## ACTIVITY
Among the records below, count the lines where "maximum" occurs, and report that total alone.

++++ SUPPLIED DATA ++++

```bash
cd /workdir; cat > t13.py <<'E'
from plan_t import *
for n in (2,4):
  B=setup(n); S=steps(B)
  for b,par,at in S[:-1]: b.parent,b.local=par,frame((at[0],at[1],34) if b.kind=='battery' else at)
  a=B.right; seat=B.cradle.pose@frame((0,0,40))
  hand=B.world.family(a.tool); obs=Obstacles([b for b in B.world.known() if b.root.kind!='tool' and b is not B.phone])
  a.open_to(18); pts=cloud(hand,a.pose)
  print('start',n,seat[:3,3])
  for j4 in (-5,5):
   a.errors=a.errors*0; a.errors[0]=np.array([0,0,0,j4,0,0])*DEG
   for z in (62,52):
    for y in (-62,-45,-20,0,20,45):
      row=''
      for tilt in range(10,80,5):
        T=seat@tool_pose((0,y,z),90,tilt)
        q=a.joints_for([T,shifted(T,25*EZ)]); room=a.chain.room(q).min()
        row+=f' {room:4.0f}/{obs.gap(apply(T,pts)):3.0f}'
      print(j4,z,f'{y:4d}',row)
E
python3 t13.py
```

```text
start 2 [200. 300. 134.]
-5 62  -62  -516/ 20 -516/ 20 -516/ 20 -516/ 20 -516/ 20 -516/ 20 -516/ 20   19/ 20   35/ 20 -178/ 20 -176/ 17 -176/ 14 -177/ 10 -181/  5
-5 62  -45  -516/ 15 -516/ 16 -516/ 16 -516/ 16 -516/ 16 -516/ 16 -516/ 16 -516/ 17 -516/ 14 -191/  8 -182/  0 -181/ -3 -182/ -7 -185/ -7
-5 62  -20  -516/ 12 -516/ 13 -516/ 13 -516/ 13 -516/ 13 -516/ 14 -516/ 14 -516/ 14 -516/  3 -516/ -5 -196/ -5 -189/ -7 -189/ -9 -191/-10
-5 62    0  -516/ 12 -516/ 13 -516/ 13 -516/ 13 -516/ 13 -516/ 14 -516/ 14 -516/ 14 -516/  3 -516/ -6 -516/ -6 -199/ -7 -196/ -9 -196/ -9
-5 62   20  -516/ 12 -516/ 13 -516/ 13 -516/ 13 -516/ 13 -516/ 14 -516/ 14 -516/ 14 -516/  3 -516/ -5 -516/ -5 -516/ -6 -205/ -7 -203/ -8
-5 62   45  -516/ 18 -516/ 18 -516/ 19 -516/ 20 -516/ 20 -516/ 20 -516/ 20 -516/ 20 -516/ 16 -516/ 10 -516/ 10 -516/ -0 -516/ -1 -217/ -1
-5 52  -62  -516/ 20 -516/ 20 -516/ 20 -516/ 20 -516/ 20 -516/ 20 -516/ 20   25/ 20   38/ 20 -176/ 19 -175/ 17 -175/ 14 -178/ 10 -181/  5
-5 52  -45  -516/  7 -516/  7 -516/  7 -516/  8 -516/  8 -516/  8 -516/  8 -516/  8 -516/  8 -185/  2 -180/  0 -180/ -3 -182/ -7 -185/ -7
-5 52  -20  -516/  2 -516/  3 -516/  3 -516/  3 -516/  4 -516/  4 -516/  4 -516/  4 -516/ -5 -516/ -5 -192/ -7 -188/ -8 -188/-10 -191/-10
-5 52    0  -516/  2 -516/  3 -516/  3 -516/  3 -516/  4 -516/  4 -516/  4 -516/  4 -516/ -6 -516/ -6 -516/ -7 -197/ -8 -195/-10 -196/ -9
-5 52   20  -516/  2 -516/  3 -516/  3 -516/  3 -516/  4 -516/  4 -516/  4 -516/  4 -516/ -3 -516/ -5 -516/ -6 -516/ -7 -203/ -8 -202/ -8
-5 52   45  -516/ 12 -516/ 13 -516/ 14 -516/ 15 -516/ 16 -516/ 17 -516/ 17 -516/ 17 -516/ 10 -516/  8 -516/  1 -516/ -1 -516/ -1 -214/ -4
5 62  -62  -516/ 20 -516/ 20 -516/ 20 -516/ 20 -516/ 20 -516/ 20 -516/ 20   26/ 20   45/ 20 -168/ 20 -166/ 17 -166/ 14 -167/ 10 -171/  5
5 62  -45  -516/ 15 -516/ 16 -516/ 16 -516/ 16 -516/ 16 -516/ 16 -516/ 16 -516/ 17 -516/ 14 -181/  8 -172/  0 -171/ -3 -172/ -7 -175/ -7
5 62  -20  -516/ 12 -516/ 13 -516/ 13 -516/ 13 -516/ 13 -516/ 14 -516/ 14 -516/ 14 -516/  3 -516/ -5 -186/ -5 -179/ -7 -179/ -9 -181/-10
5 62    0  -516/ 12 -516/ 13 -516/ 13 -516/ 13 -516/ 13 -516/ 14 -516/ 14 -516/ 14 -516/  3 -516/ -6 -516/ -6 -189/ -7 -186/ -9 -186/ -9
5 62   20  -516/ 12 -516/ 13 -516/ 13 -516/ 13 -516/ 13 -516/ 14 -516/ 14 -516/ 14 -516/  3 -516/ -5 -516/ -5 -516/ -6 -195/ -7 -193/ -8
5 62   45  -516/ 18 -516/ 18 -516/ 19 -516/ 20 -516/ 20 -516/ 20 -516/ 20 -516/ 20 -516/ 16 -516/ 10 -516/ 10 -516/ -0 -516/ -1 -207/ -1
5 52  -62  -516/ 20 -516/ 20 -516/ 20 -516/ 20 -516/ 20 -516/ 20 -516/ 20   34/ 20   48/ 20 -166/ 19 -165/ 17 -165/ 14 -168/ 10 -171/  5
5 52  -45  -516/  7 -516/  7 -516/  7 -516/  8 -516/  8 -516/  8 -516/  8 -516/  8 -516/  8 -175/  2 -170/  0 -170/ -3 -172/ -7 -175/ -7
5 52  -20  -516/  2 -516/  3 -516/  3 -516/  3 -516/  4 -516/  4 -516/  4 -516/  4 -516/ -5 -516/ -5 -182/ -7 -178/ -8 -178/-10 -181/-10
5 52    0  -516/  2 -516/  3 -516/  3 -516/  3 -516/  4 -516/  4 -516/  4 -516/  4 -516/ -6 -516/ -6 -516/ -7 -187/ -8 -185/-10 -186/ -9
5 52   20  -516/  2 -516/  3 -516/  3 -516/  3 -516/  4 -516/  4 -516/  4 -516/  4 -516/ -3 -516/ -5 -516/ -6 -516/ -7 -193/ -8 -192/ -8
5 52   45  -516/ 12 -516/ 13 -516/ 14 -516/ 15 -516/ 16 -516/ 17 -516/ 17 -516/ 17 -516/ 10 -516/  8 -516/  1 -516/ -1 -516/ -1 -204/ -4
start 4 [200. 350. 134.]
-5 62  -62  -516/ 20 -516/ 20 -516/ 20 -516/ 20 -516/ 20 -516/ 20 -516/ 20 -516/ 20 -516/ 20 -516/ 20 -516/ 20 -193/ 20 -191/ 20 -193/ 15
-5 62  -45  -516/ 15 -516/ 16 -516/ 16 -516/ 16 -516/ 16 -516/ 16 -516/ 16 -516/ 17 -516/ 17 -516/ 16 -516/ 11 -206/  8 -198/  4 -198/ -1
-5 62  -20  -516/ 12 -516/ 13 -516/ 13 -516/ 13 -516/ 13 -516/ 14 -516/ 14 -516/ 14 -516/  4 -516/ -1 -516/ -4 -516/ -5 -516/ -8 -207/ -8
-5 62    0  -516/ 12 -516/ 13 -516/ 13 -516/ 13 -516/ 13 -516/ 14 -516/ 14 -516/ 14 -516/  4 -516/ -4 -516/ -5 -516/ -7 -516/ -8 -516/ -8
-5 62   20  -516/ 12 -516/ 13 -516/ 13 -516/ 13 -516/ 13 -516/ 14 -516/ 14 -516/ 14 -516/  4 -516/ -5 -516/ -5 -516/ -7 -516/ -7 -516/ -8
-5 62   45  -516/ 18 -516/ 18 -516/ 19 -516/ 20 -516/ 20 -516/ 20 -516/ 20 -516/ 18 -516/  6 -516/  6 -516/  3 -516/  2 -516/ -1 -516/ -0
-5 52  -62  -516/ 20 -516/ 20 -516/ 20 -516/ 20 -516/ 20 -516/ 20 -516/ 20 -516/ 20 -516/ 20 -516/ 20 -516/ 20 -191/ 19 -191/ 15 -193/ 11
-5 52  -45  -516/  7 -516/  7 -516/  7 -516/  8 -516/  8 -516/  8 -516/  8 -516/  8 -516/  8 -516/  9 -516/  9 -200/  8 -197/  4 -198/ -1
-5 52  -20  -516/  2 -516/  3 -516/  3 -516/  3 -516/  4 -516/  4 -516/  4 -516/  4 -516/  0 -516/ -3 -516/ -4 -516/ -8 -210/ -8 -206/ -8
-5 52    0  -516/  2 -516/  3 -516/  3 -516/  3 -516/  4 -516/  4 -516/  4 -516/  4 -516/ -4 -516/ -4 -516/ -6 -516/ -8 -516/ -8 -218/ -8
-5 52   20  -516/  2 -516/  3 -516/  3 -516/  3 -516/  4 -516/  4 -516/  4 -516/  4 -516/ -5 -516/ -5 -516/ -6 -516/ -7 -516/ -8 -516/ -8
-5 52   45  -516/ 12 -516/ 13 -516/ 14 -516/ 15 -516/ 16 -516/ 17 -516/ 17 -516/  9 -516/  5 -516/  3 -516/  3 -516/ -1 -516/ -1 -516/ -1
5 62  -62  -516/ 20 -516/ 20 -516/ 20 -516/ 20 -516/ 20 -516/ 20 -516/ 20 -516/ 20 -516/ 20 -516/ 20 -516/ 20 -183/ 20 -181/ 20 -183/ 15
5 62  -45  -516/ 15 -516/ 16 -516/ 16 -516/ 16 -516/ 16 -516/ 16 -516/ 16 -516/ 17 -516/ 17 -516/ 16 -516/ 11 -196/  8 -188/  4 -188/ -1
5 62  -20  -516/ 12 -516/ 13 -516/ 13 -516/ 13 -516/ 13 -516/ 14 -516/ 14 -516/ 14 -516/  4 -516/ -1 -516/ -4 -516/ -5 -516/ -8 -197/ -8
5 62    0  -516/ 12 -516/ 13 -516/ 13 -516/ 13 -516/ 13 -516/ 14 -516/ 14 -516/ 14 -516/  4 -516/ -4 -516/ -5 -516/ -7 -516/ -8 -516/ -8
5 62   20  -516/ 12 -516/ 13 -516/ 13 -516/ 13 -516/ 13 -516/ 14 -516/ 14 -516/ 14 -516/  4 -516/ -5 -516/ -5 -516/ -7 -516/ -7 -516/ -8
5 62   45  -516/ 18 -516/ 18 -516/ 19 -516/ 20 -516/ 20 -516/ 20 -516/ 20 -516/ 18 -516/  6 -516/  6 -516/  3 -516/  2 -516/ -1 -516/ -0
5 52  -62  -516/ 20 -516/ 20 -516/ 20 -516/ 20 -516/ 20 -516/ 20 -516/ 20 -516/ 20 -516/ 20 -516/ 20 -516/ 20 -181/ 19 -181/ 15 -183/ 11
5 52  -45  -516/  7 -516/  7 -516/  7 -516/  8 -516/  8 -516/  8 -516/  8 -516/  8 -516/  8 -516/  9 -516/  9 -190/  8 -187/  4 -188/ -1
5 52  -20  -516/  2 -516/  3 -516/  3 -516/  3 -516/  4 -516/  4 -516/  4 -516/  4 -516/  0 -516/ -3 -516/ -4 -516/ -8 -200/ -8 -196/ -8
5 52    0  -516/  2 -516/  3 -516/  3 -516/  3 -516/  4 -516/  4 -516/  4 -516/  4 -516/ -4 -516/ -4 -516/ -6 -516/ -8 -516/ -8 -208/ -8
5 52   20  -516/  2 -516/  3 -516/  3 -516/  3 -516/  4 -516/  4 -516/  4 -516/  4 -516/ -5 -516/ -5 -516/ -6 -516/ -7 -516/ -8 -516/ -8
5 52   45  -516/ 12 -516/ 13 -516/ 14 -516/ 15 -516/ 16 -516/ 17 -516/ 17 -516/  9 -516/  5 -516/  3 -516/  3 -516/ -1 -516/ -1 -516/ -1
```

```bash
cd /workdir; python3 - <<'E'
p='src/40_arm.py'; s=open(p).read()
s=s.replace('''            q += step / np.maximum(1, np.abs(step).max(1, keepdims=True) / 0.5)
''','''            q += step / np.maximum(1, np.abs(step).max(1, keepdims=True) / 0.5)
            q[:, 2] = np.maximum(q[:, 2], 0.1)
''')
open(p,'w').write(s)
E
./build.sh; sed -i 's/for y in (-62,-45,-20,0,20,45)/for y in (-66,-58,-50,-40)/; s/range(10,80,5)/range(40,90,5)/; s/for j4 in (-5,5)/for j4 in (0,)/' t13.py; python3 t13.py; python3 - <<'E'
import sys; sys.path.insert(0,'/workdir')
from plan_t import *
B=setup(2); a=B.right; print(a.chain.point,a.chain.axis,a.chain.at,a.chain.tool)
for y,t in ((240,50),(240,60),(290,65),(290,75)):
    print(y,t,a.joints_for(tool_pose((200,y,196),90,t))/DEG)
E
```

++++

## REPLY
3